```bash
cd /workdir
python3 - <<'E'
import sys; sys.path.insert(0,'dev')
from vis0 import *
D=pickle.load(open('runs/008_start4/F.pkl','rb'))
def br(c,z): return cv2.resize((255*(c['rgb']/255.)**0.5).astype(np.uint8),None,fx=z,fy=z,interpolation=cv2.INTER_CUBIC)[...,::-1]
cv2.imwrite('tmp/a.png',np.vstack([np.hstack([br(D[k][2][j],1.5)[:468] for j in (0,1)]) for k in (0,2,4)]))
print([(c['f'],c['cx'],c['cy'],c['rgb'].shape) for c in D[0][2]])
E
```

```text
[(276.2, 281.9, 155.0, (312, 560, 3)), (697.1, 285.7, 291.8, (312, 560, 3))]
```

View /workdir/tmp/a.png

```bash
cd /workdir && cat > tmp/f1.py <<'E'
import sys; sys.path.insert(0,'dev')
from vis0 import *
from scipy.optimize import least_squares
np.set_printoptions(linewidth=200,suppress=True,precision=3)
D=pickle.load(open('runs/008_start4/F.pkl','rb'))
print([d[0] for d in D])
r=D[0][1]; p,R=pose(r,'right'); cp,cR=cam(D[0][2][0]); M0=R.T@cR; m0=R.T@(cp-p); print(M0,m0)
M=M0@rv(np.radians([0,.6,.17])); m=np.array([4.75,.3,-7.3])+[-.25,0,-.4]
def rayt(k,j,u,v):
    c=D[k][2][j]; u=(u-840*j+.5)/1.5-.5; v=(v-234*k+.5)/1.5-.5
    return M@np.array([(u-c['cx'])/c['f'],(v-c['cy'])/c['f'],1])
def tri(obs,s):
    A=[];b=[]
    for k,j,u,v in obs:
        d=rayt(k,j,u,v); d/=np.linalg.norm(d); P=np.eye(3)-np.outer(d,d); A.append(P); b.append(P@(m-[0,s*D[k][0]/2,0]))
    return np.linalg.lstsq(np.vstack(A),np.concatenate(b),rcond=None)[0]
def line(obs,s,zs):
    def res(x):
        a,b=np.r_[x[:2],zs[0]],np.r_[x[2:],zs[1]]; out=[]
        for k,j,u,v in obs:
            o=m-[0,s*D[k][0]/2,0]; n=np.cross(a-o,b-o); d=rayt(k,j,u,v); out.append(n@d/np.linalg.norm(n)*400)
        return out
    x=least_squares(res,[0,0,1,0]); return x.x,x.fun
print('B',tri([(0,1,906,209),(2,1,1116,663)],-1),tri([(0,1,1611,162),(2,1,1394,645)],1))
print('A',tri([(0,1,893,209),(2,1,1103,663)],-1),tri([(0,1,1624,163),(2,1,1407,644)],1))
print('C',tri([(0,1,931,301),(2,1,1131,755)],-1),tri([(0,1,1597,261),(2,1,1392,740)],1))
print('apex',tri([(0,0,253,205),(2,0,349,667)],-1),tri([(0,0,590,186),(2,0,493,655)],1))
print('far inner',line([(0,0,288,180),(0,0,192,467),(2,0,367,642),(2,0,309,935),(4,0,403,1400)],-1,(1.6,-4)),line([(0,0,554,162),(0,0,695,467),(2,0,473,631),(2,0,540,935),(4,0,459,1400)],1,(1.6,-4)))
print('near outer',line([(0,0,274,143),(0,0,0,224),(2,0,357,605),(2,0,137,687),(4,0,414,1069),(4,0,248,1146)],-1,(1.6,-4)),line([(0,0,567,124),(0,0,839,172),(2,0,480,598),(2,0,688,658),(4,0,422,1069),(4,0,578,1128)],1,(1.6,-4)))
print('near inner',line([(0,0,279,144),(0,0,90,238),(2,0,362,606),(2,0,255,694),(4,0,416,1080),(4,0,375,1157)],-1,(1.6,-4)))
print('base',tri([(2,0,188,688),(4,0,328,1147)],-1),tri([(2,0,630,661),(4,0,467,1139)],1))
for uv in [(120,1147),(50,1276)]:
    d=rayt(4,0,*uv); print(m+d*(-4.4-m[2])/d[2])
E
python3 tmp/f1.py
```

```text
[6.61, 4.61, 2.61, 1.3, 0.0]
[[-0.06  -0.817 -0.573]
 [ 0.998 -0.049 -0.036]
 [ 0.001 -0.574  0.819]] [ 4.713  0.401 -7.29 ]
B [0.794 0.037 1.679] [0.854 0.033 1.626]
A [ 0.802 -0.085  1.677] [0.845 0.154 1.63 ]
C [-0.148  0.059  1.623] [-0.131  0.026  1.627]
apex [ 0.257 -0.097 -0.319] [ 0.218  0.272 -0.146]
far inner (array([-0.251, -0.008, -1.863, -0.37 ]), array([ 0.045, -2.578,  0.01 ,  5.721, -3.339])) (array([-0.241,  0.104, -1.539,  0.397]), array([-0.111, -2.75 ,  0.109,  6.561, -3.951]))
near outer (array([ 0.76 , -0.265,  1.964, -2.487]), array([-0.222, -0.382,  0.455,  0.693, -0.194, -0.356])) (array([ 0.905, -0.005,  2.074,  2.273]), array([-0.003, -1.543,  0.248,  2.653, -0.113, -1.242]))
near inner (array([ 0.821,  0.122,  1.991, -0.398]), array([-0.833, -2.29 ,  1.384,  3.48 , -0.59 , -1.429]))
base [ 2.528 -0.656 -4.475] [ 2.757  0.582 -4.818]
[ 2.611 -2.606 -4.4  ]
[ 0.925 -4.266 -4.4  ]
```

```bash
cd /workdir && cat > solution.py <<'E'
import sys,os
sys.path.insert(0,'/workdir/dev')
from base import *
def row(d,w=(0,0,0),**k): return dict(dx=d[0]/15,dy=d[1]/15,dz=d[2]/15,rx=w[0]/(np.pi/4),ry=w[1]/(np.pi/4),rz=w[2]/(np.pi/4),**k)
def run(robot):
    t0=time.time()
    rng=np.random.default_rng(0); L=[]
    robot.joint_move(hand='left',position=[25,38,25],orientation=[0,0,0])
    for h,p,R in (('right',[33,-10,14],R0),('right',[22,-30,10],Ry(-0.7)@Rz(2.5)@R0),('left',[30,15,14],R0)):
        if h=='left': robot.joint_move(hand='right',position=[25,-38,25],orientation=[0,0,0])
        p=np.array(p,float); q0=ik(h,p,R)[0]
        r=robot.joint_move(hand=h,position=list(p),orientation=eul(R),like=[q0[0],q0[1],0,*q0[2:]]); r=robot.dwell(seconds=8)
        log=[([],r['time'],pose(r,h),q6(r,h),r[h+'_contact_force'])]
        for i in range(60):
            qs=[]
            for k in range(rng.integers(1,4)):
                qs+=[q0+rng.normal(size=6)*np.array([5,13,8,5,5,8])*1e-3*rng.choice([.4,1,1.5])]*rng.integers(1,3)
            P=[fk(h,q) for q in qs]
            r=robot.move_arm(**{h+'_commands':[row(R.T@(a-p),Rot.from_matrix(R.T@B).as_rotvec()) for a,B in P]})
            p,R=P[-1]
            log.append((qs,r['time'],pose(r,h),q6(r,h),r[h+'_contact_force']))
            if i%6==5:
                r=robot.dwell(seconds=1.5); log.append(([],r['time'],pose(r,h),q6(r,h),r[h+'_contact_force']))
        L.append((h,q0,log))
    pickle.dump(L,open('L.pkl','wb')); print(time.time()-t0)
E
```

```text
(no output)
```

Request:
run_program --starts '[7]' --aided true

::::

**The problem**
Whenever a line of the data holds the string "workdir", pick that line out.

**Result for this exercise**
cd /workdir
View /workdir/tmp/a.png
cd /workdir && cat > tmp/f1.py <<'E'
cd /workdir && cat > solution.py <<'E'
sys.path.insert(0,'/workdir/dev')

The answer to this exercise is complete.